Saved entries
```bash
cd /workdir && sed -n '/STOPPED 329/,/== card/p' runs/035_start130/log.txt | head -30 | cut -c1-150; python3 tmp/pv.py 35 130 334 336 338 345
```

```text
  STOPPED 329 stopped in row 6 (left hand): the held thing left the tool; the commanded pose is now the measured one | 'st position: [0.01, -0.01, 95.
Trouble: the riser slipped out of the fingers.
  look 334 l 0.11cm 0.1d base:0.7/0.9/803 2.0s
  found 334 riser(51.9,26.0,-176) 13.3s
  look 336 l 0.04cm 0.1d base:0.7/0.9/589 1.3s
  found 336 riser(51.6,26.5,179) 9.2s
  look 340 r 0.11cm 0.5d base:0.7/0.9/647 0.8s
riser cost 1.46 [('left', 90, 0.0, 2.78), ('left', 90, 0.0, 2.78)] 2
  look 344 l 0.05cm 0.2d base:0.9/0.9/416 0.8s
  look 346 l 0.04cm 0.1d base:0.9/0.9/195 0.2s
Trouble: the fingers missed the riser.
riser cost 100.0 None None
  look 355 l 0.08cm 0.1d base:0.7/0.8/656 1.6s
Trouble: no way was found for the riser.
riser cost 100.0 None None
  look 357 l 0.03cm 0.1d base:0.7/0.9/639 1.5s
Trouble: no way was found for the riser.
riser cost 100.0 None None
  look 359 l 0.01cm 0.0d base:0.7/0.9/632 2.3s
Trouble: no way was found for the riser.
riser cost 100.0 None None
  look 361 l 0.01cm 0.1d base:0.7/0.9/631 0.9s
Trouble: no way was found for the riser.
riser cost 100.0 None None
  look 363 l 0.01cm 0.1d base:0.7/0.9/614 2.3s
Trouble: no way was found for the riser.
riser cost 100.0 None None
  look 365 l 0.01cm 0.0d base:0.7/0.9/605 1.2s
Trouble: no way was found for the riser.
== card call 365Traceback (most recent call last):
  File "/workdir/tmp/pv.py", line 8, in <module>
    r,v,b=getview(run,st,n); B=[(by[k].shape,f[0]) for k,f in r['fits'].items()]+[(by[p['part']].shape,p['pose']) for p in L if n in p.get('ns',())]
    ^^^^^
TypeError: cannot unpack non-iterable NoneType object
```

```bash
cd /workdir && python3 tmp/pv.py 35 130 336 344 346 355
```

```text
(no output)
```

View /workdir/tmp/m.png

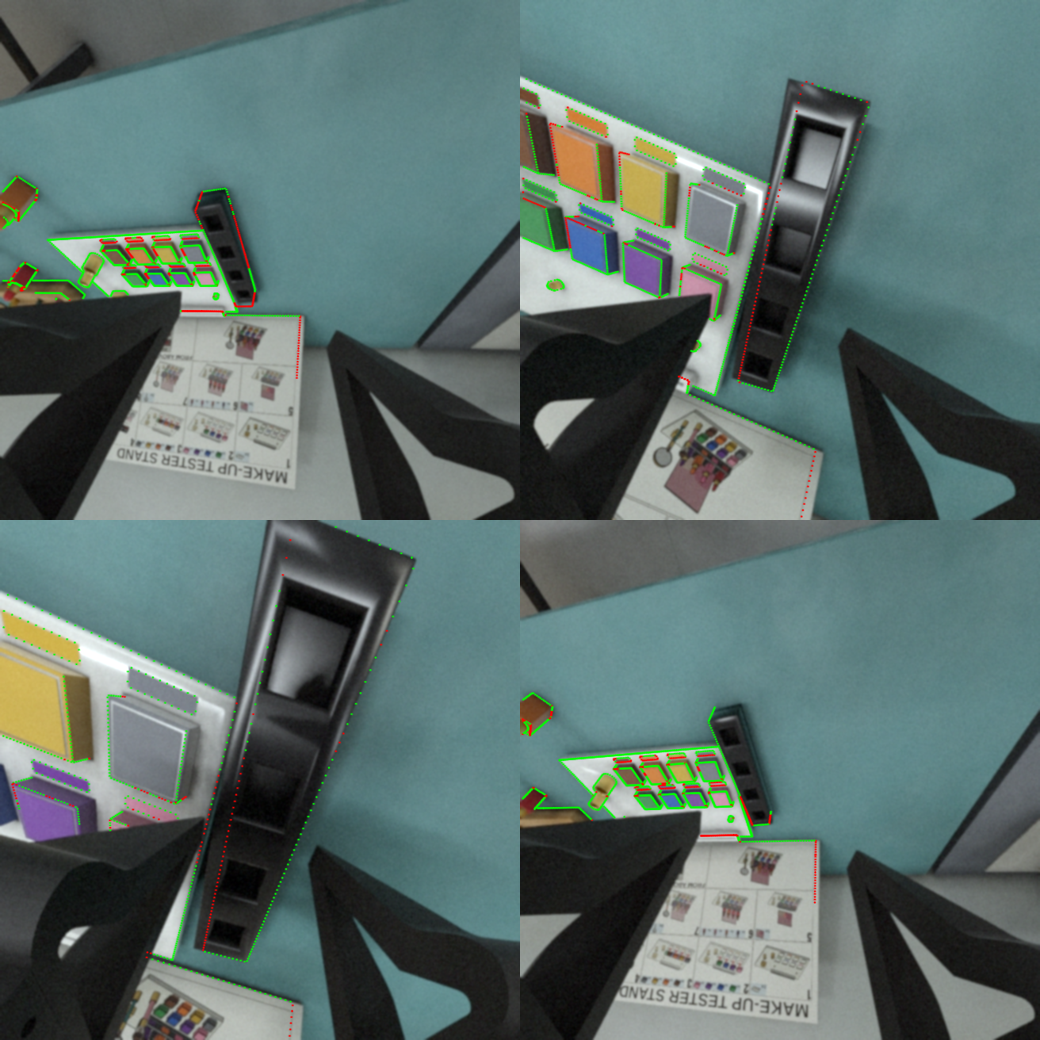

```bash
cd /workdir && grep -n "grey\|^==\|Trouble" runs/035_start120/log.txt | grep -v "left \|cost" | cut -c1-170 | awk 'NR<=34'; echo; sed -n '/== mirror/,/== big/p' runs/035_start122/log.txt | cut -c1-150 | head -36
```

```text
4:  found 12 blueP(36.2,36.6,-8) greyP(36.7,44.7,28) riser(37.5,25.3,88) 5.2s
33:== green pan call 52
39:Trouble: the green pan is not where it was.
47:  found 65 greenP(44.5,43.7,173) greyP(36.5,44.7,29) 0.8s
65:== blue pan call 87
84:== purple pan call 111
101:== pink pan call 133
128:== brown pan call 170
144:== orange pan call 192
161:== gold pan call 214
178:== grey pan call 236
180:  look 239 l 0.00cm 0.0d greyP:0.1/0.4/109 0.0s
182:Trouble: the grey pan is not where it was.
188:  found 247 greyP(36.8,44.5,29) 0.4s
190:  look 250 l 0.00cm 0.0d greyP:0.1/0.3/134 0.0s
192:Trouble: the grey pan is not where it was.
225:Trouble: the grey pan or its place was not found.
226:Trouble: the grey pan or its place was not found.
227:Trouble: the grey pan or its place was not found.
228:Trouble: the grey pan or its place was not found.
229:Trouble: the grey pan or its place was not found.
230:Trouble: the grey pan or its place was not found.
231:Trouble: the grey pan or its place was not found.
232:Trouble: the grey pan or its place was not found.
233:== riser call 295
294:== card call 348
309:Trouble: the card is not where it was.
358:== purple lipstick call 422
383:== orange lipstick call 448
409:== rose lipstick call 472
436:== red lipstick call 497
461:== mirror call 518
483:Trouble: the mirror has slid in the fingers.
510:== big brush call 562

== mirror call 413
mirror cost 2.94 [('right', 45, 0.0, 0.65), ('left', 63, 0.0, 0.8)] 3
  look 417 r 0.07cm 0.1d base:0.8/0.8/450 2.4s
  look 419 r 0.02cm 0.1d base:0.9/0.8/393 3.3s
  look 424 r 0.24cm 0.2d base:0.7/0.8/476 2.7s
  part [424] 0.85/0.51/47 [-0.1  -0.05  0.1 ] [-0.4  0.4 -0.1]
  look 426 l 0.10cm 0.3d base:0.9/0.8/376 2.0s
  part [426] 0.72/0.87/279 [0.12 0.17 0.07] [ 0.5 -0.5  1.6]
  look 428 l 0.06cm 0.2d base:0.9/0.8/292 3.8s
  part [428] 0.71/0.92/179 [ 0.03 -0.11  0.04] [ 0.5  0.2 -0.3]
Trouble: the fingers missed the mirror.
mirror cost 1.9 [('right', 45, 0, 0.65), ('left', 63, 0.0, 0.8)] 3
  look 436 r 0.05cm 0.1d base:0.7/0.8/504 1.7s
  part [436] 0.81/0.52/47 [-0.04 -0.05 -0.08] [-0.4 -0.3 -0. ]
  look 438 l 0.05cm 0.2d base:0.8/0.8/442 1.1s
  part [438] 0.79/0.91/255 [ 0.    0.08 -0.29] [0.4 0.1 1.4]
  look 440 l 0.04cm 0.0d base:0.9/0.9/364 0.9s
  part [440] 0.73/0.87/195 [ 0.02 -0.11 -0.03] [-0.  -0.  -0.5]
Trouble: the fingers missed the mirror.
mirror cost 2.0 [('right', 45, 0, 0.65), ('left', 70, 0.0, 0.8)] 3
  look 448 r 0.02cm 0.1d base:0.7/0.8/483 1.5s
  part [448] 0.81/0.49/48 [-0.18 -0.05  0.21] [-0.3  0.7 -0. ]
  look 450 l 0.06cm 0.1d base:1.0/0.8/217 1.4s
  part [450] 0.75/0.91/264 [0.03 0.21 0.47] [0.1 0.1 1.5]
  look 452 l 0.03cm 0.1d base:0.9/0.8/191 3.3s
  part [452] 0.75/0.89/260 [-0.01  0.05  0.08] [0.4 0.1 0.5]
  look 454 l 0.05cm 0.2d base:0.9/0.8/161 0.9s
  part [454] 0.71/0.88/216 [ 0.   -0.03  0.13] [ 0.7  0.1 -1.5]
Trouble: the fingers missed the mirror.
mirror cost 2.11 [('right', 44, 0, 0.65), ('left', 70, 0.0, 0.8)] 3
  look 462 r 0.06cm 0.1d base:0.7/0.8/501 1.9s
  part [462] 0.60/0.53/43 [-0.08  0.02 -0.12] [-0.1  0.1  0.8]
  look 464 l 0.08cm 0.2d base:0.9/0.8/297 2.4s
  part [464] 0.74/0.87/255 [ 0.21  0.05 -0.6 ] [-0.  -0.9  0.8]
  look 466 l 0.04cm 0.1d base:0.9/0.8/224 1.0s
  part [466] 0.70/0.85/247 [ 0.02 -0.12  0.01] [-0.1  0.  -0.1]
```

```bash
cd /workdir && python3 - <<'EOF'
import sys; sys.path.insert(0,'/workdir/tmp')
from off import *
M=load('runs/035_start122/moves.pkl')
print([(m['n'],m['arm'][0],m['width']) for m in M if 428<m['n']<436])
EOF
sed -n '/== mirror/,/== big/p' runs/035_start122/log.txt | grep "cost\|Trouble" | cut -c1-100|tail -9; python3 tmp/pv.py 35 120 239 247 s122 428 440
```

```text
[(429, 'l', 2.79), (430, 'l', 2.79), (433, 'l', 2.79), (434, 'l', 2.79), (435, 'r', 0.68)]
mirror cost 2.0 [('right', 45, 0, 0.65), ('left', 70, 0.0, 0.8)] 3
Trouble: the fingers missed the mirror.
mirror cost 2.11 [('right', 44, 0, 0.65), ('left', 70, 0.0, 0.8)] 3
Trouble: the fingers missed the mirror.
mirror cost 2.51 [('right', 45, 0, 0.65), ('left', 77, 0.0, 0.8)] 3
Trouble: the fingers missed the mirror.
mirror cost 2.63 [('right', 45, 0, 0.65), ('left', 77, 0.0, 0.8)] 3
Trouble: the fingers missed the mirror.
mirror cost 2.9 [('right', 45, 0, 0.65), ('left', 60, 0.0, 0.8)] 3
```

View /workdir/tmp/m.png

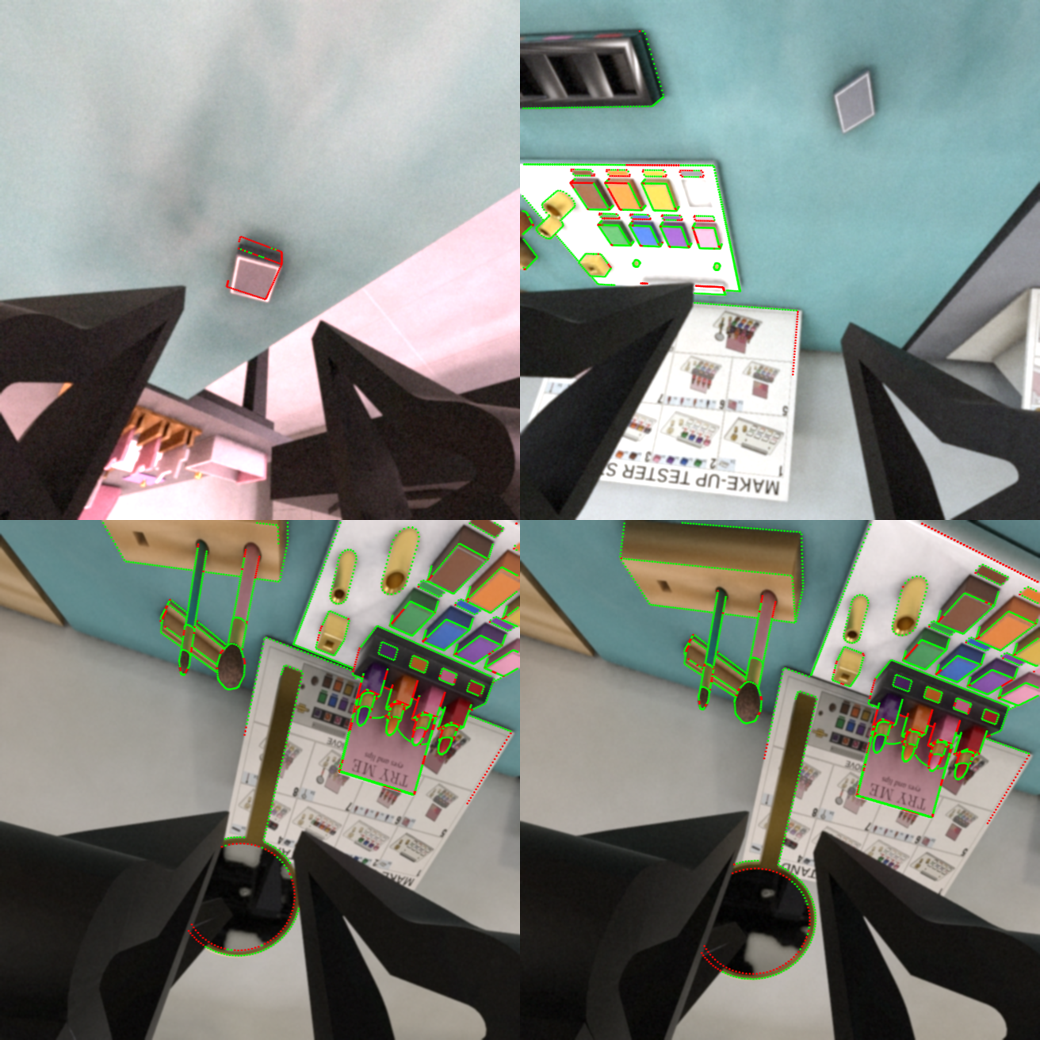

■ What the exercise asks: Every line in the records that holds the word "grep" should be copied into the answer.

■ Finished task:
cd /workdir && grep -n "grey\|^==\|Trouble" runs/035_start120/log.txt | grep -v "left \|cost" | cut -c1-170 | awk 'NR<=34'; echo; sed -n '/== mirror/,/== big/p' runs/035_start122/log.txt | cut -c1-150 | head -36
sed -n '/== mirror/,/== big/p' runs/035_start122/log.txt | grep "cost\|Trouble" | cut -c1-100|tail -9; python3 tmp/pv.py 35 120 239 247 s122 428 440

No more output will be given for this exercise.